The numbers in the lines are separated by single spaces.
In a single line print a single integer — the answer to the problem.
3 4 1 2 4
3
3 2 447 44 77
2
In the first sample all numbers contain at most four lucky digits, so the answer is 3.
In the second sample number 447 doesn't fit in, as it contains more than two lucky digits.
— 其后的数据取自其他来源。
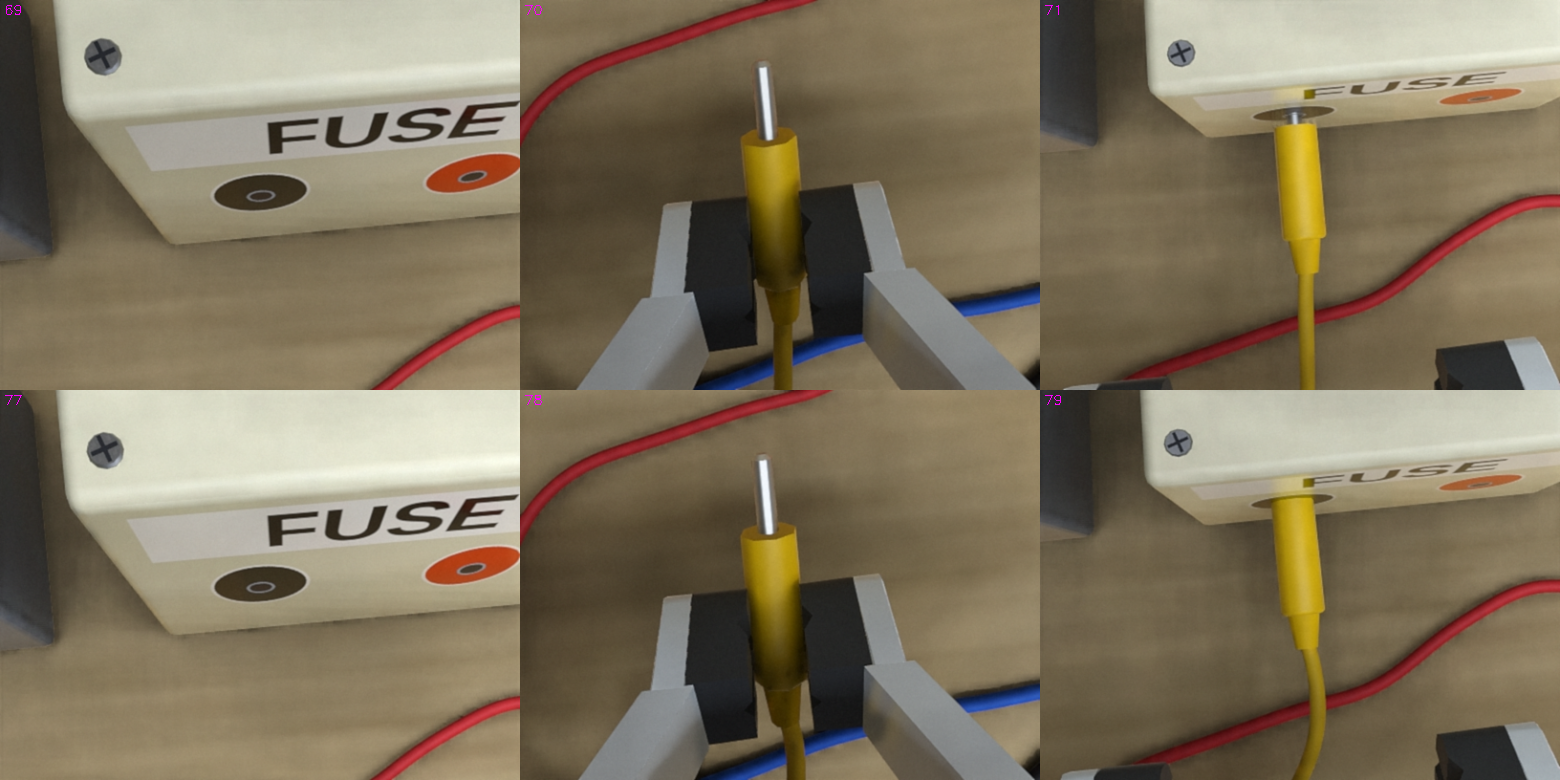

All other numbers are fine, so the answer is 2.
感受:做cf的题一定要看懂题意,这虽说是个水题,看懂题意都花了我不少时间,不然搜个题解,我都看不懂啥意思
题意:给你n个数,和数字k,让你判断n个数中有几个数包含的4和7的总个数(也就是出现的总次数)不超过k的
(样例一我看了很久才明白为什么输出是3,卡在那因为,规定每个数中包含4和7的总数不能超过4,我感觉1 2 4 中含有4或7的只有4一个,那输出应该是1才是
后来突然顿悟,只要一个数中包含4和7的总个数不超过4都是对的,自然也包括0,4和7出现的总次数 0,1,2,3,4都可以)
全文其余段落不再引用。